Solutions to last-minute hunting problems need not be ideal.
Sometimes it seems like nothing is going your way. That's what I'm experiencing right now as I prepare for a Wisconsin bowhunt with pack manufacturer Mystery Ranch.
I purchased a new crossbow early this year. I shot it a few times to get it close, but I ran out of scope adjustment with the bow still shooting high. I assumed (yes, there's that word) there was an issue with the included scope, or that I might need to remount it and start from scratch.
And then magazine season kicked in, pushing the crossbow out of my mind ... until about two weeks ago when I started to prepare for the Wisconsin bowhunt.
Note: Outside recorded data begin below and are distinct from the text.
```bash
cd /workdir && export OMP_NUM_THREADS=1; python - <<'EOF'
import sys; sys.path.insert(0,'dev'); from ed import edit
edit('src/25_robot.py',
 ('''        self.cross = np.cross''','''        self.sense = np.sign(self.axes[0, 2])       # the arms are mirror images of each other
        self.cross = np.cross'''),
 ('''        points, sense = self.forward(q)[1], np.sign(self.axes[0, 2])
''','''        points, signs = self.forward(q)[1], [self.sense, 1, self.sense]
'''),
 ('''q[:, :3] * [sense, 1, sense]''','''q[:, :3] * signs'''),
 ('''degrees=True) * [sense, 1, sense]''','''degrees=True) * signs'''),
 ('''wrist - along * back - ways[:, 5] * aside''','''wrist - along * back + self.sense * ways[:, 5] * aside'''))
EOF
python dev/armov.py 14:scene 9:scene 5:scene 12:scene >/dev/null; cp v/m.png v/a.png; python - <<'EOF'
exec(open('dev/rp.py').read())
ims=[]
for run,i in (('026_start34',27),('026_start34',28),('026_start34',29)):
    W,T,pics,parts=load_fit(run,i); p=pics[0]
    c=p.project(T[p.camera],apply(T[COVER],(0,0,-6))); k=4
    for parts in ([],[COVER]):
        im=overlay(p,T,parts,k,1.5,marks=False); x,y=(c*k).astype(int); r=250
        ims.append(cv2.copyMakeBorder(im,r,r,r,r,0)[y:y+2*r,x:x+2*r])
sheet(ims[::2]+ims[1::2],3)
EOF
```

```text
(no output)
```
Remounting the scope and rings in several different positions didn't solve the problem, so I contacted new Buckmasters sponsor Sig Sauer and ordered a Sierra3 BDX in 2.5-8x32 – a really nice optic for a crossbow.
When I finally got around to mounting the new Sig this week, guess what. I ran out of adjustment again. The problem apparently isn't with the optics.
Unfortunately for me, I leave in six days and do not have time to send in the crossbow for service. To complicate matters further, I just had surgery recently and haven't been able to shoot a compound bow. I might be able to draw my bow now, but I wouldn't try to hunt without a few weeks of practice.
So, right now you're listing off all the things I should have done, not the least of which is positively identifying and taking action on the problem when I first noticed it. And you're right. But that doesn't solve the current dilemma.
As a deer hunter, you will be faced with problems like this. Equipment fails, weather ruins plans, land changes hands ... so many things can go wrong, and with deer seasons so short, your time to respond is limited.
In my particular case, I cut apart a soda can and placed two slivers of aluminum under the front scope mount. This is not ideal, nor is it something I would just perform and forget about. But it will get me through this deer season, after which I will send the bow back to the manufacturer for inspection and repair.
That, in a nutshell, is this week's tip: Last-minute solutions to hunting problems don't have to be ideal. They just have to get you back in action as quickly as possible (within the parameters of an ethical hunt).
My shim job on the scope is rock solid, and if I do my part, I won't have any problem taking a deer. If your hunting ground suddenly becomes off limits, ask around and find something just for this season. You won't have any knowledge of the property or the deer on it, but you will have infinitely better odds there than sitting at home. If your gun suddenly won't hold a pattern just days before the opener, borrow a gun to get you through (but please shoot it a few times to check the zero and become familiar with it). You get the idea. Do what you have to do for now.
Whether it's one of these examples or something else, you will be faced with challenges this year and every year. How you respond will make or break your season. Even if your solution is for the short-term, take the opportunity to get back in the game.